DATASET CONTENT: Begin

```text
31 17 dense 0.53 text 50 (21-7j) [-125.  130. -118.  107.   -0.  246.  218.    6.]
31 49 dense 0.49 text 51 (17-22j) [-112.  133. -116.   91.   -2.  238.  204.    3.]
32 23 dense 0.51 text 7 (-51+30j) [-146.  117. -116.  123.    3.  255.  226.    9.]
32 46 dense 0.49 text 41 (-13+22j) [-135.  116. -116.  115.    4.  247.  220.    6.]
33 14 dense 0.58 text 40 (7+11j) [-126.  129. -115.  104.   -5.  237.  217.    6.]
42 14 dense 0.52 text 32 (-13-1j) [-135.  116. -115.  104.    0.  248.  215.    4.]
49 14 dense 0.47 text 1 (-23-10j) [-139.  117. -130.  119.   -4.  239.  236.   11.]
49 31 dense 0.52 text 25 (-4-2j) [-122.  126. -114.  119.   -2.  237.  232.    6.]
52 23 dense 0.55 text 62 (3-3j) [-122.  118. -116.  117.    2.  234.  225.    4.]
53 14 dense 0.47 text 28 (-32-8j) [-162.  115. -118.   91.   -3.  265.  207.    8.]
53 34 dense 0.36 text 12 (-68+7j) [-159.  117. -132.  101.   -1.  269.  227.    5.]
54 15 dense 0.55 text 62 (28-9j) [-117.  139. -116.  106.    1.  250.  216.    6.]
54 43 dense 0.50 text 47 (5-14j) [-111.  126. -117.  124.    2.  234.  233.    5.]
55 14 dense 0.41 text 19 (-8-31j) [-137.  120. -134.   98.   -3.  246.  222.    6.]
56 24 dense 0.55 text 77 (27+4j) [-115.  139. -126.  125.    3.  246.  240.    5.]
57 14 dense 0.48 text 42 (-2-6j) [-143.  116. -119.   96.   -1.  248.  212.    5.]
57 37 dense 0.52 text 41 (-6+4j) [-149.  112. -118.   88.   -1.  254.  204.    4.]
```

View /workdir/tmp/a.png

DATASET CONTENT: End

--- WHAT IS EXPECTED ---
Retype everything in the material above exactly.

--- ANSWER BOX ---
```text
31 17 dense 0.53 text 50 (21-7j) [-125.  130. -118.  107.   -0.  246.  218.    6.]
31 49 dense 0.49 text 51 (17-22j) [-112.  133. -116.   91.   -2.  238.  204.    3.]
32 23 dense 0.51 text 7 (-51+30j) [-146.  117. -116.  123.    3.  255.  226.    9.]
32 46 dense 0.49 text 41 (-13+22j) [-135.  116. -116.  115.    4.  247.  220.    6.]
33 14 dense 0.58 text 40 (7+11j) [-126.  129. -115.  104.   -5.  237.  217.    6.]
42 14 dense 0.52 text 32 (-13-1j) [-135.  116. -115.  104.    0.  248.  215.    4.]
49 14 dense 0.47 text 1 (-23-10j) [-139.  117. -130.  119.   -4.  239.  236.   11.]
49 31 dense 0.52 text 25 (-4-2j) [-122.  126. -114.  119.   -2.  237.  232.    6.]
52 23 dense 0.55 text 62 (3-3j) [-122.  118. -116.  117.    2.  234.  225.    4.]
53 14 dense 0.47 text 28 (-32-8j) [-162.  115. -118.   91.   -3.  265.  207.    8.]
53 34 dense 0.36 text 12 (-68+7j) [-159.  117. -132.  101.   -1.  269.  227.    5.]
54 15 dense 0.55 text 62 (28-9j) [-117.  139. -116.  106.    1.  250.  216.    6.]
54 43 dense 0.50 text 47 (5-14j) [-111.  126. -117.  124.    2.  234.  233.    5.]
55 14 dense 0.41 text 19 (-8-31j) [-137.  120. -134.   98.   -3.  246.  222.    6.]
56 24 dense 0.55 text 77 (27+4j) [-115.  139. -126.  125.    3.  246.  240.    5.]
57 14 dense 0.48 text 42 (-2-6j) [-143.  116. -119.   96.   -1.  248.  212.    5.]
57 37 dense 0.52 text 41 (-6+4j) [-149.  112. -118.   88.   -1.  254.  204.    4.]
```

View /workdir/tmp/a.png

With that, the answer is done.